Remember, some people with BV may not experience symptoms at all and some are similar to other vaginal infections like thrush or a sexually transmitted infection. Always seek advice from a healthcare provider for accurate diagnosis and treatment.

How to treat bacterial vaginosis

BV can be diagnosed through a physical exam and testing of a vaginal sample. Treatment typically involves antibiotics, either taken orally or applied topically. While BV is not usually serious, it can increase the risk of other complications such as preterm birth or pelvic inflammatory disease if left untreated.


Does bacterial vaginosis go away on its own?

In some cases, BV may go away on its own, however many find that the infection requires treatment to fully resolve.

Without treatment, bacterial vaginosis can persist and even worsen, leading to potentially serious complications such as pelvic inflammatory disease, increased risk of sexually transmitted infection and an increased risk of preterm delivery or low birth weight in pregnant women. 

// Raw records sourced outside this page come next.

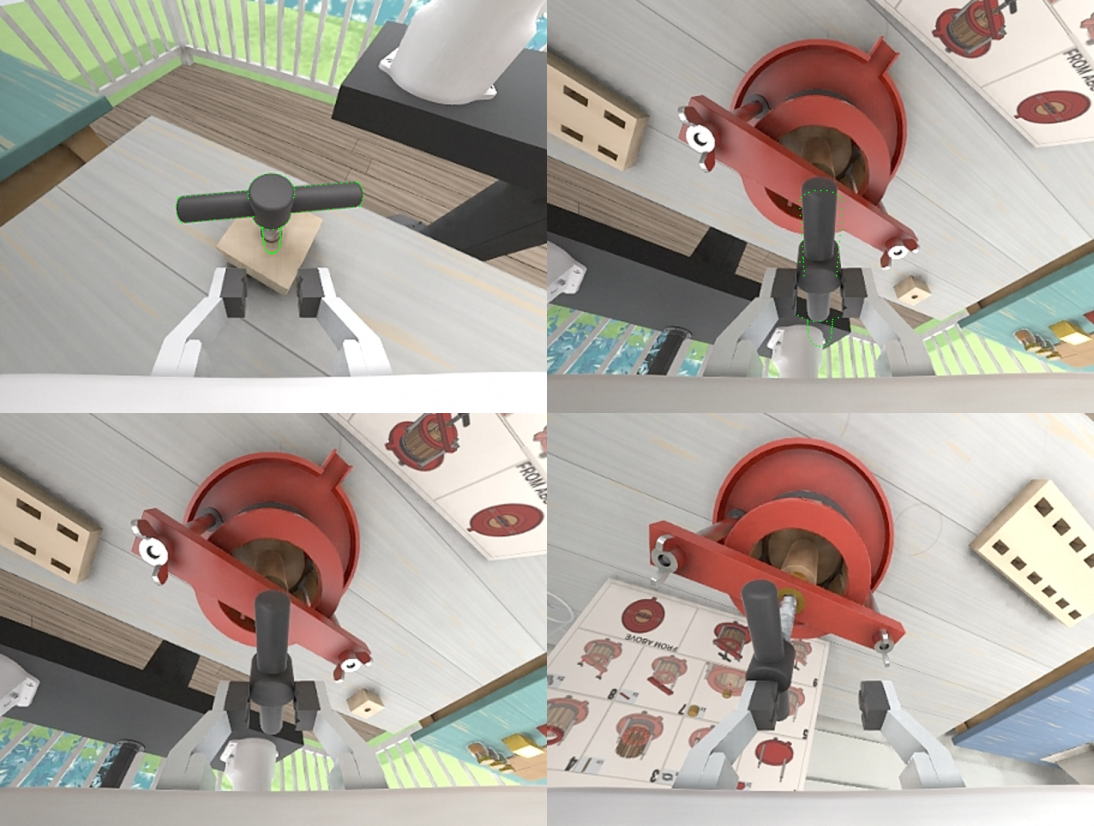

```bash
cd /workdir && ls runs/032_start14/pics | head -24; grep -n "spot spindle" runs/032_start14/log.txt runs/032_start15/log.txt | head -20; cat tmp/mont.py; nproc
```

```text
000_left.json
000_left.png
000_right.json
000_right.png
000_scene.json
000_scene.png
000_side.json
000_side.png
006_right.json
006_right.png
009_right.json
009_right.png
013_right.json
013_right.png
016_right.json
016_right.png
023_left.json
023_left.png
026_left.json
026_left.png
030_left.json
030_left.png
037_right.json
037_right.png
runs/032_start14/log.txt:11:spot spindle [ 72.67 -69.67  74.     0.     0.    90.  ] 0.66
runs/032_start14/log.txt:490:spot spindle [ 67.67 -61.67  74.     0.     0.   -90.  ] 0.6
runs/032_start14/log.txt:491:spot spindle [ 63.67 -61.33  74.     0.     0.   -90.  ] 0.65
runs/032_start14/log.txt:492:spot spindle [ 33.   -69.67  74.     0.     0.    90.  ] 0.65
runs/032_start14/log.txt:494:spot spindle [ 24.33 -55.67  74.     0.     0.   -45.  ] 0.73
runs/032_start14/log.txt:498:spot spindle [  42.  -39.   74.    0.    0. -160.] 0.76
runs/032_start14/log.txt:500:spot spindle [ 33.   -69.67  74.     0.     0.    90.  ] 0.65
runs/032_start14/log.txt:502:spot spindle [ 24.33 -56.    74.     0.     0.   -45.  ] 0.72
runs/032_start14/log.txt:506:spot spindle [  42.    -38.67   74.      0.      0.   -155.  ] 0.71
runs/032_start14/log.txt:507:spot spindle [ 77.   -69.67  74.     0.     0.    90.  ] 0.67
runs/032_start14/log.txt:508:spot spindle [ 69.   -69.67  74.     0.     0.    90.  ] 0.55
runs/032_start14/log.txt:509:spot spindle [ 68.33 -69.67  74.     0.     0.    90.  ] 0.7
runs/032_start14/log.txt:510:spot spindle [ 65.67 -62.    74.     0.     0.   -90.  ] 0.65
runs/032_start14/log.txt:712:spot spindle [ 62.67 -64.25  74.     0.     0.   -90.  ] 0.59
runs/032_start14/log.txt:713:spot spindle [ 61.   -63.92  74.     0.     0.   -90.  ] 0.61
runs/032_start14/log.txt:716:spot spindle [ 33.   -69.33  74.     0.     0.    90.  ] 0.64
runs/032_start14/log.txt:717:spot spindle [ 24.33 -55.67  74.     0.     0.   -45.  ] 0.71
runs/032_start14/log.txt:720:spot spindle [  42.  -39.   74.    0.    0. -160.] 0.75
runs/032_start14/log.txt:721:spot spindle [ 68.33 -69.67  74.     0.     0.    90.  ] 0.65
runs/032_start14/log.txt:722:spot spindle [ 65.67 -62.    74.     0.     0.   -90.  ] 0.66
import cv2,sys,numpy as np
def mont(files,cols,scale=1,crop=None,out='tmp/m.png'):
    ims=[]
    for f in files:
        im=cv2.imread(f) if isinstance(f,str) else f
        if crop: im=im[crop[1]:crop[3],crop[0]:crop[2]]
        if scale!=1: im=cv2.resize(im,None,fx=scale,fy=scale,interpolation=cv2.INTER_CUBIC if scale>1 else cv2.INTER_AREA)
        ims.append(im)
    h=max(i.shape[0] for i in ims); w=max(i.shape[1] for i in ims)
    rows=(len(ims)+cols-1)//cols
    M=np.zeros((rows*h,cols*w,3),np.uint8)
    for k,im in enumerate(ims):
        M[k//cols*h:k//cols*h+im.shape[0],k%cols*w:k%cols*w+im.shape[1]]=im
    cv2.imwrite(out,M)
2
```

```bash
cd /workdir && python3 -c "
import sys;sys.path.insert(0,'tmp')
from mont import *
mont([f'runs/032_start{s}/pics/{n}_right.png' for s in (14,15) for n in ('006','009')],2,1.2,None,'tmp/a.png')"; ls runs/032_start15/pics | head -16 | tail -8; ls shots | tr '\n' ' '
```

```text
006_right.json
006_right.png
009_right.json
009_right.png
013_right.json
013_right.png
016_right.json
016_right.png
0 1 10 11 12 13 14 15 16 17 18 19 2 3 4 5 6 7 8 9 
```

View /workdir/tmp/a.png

It’s always important to seek medical advice if you suspect you’re suffering from any infection, even if your symptoms improve or go away on their own. A healthcare professional can properly diagnose & treat the infection and provide guidance on preventing recurring infections. 


How to prevent BV

As the main cause of bacterial vaginosis is not fully understood, but the best way to prevent the infection is to steer clear of anything that may upset your vagina’s delicate balance. 

Here’s a few ways you can avoid BV:

  • Practise good hygiene: Keeping the genital area clean and dry can help prevent BV. Avoid using harsh soaps or douches as they can disrupt the natural balance of bacteria in the vagina.
  • Avoid using scented products: Scented products like perfumes, lotions, and tampons can irritate the vagina and cause an overgrowth of bacteria.
  • Wear organic cotton underwear: Organic cotton is a breathable material that helps keep the genital area dry. Avoid wearing tight-fitting clothes or synthetic materials that trap moisture.
  • Practise safe sex: Whilst BV is not classed as an STI because it can occur without having sex, it's important to use condoms  to help prevent the spread of sexually transmitted infections that can lead to BV.
  • Avoid smoking: Smoking can disrupt the natural balance of bacteria in the vagina, so quitting smoking can help prevent BV.
  • Maintain a healthy diet: Eating a balanced diet can help boost your immune system and prevent infections like BV.
  • Swap to organic cotton period care: as organic cotton is naturally breathable, hypoallergenic & gentle, it'll help prevent infections and ensure you're comfortable throughout your period. 

Bacterial vaginosis vs thrush: are they the same?

No, BV is different from thrush, however the symptoms are similar so the two are easily confused.

Is bacterial vaginosis an STI?

No, BV is not a sexually transmitted infection, but having sex with a new partner or multiple partners can increase the risk of triggering BV. 

You’re more likely to get an STI if you have bacterial vaginosis, this may be because BV can make your vagina less acidic and reduce your natural defences against infections.

Can you have sex with bacterial vaginosis?

Bacterial vaginosis is not a sexually transmitted infection, so you don’t need to avoid having sex. However, you may be experiencing some discomfort during an infection so you may not want to have sex. Some people also find that an infection clears up quicker when they avoid sex. 

It’s also worth noting that some antibiotics & creams can affect condoms and other types of contraception, so speak to your doctor about your options whilst treating BV.